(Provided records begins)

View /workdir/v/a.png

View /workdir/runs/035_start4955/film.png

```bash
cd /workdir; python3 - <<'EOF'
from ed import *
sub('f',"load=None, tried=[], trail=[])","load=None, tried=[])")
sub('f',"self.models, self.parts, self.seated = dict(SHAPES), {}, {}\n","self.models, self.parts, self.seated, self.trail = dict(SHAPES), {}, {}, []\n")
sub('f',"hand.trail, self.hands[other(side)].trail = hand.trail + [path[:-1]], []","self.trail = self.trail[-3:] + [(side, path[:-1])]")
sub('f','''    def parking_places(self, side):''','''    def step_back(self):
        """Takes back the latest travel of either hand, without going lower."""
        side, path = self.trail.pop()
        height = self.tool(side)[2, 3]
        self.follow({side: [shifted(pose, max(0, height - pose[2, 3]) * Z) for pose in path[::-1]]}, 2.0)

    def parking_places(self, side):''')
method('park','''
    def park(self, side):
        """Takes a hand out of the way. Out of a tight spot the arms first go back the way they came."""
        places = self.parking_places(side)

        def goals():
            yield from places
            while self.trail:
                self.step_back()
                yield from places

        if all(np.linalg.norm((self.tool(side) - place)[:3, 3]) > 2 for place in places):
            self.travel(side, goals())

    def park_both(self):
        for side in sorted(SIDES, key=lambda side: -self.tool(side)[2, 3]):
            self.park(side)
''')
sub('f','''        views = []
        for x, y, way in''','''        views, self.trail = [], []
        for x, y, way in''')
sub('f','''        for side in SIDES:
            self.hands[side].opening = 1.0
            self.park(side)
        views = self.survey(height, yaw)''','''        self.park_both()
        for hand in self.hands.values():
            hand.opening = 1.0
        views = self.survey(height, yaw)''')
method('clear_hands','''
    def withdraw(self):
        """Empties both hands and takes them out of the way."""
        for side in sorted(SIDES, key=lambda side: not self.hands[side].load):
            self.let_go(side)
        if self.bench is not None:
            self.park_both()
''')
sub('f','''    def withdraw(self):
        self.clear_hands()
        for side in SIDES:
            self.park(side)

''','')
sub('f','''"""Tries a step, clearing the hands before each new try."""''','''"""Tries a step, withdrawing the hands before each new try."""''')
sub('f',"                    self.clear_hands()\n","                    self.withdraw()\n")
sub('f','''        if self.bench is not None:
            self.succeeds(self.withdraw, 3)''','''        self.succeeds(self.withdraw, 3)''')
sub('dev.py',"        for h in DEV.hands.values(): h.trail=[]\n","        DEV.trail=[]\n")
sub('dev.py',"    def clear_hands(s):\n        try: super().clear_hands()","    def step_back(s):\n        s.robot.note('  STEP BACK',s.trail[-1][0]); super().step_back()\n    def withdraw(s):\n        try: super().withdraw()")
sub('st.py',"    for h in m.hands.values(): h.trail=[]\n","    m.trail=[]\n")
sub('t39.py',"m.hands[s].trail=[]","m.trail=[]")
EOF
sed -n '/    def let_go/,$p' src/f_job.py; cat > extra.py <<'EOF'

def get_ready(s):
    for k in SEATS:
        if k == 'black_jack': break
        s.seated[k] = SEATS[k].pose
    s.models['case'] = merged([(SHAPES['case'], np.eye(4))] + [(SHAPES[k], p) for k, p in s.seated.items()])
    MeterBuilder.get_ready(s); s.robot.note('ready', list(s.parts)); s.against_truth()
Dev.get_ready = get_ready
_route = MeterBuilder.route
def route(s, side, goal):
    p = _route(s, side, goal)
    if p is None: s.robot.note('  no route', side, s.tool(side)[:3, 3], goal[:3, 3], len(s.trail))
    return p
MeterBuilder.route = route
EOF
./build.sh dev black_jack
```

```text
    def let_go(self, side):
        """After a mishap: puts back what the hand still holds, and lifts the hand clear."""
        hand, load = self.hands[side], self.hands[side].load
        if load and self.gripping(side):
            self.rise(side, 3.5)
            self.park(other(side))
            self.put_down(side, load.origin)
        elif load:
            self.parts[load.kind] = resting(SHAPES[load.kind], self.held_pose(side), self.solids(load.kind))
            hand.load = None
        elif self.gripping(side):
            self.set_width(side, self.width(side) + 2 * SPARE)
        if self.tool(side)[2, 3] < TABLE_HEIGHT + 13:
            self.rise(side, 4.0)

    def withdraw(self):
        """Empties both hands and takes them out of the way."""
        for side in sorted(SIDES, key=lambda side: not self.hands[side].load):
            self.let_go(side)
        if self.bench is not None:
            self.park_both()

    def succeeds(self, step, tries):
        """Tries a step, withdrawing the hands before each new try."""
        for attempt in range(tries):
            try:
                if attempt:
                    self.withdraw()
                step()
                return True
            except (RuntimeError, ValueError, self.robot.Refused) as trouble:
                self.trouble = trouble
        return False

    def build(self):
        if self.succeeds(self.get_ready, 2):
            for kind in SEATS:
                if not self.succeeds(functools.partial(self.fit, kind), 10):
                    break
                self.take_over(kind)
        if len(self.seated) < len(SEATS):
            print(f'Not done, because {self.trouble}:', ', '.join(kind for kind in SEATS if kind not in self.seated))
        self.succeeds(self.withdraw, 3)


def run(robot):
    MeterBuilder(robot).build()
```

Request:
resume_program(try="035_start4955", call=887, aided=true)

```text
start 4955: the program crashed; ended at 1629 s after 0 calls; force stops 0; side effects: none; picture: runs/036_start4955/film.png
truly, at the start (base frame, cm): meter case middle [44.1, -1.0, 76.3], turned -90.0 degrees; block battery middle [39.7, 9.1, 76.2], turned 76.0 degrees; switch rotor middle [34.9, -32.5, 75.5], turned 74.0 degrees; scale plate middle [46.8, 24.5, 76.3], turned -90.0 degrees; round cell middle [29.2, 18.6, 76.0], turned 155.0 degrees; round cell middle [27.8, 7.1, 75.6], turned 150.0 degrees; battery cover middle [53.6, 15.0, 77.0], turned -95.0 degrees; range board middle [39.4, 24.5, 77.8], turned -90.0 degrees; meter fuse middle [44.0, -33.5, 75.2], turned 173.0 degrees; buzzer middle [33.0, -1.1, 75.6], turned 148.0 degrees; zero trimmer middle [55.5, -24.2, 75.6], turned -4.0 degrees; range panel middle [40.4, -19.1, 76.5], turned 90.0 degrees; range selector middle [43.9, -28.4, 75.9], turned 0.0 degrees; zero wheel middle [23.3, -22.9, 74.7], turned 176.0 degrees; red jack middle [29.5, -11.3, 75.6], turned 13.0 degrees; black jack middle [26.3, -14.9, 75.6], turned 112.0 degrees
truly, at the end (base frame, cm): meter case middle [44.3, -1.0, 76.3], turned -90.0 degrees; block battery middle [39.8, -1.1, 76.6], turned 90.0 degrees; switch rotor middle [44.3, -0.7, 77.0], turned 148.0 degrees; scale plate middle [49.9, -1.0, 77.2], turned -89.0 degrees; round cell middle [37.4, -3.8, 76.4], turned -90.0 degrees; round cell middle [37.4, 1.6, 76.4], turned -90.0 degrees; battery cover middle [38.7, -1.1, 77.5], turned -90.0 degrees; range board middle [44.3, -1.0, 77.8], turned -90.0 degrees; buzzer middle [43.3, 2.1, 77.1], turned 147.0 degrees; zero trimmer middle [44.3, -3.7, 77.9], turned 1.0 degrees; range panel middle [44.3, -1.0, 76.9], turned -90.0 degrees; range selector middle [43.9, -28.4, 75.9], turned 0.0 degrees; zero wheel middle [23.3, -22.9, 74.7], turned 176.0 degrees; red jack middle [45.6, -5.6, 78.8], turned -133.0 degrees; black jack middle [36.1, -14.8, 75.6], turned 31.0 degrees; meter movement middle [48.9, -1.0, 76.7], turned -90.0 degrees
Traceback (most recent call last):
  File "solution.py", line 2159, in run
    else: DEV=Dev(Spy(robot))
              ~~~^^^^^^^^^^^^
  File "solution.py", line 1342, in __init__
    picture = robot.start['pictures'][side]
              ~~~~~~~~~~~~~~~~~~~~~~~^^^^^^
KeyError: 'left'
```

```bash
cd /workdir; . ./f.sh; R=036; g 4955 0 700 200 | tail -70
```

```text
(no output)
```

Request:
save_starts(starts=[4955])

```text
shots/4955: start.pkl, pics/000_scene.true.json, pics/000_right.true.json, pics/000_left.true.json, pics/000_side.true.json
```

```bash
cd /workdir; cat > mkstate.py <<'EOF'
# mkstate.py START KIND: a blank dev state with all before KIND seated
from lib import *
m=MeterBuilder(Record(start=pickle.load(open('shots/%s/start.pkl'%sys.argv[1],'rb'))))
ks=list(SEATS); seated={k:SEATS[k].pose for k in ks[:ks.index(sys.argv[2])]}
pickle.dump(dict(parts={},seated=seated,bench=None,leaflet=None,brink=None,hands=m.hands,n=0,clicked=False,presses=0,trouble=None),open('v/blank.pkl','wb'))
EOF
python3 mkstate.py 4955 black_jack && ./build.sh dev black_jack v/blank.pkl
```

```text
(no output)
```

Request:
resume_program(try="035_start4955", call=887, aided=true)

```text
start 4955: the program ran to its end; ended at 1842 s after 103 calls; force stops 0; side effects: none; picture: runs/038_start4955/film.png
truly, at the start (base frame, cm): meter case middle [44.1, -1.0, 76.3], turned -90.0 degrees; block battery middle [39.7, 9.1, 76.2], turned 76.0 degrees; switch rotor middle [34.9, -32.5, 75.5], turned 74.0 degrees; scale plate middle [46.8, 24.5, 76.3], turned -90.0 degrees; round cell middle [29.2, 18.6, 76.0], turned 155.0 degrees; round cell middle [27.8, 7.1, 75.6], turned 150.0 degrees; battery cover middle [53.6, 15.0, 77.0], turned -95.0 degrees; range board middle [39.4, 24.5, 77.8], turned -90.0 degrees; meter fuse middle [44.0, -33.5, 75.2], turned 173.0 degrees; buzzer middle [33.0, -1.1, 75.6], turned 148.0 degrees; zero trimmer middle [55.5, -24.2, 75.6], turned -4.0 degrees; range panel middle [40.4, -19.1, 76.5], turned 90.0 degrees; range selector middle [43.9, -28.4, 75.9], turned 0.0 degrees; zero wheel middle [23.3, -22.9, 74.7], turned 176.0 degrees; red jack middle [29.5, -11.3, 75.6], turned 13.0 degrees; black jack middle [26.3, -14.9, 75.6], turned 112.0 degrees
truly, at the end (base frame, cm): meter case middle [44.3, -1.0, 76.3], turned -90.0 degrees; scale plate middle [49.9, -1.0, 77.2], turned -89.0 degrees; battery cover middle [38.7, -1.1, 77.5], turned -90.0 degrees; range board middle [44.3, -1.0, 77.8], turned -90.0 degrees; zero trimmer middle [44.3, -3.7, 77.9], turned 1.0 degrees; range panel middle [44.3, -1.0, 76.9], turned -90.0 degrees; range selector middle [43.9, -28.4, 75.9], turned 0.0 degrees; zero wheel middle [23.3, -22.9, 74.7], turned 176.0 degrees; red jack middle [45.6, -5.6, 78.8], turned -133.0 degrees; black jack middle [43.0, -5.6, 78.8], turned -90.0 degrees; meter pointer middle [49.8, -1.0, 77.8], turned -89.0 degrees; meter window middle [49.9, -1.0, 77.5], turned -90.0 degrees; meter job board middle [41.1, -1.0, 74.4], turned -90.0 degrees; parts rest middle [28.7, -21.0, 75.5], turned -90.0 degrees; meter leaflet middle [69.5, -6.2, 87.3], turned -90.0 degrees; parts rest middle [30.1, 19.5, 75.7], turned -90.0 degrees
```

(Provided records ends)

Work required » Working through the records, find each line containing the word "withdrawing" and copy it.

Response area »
sub('f','''"""Tries a step, clearing the hands before each new try."""''','''"""Tries a step, withdrawing the hands before each new try."""''')
        """Tries a step, withdrawing the hands before each new try."""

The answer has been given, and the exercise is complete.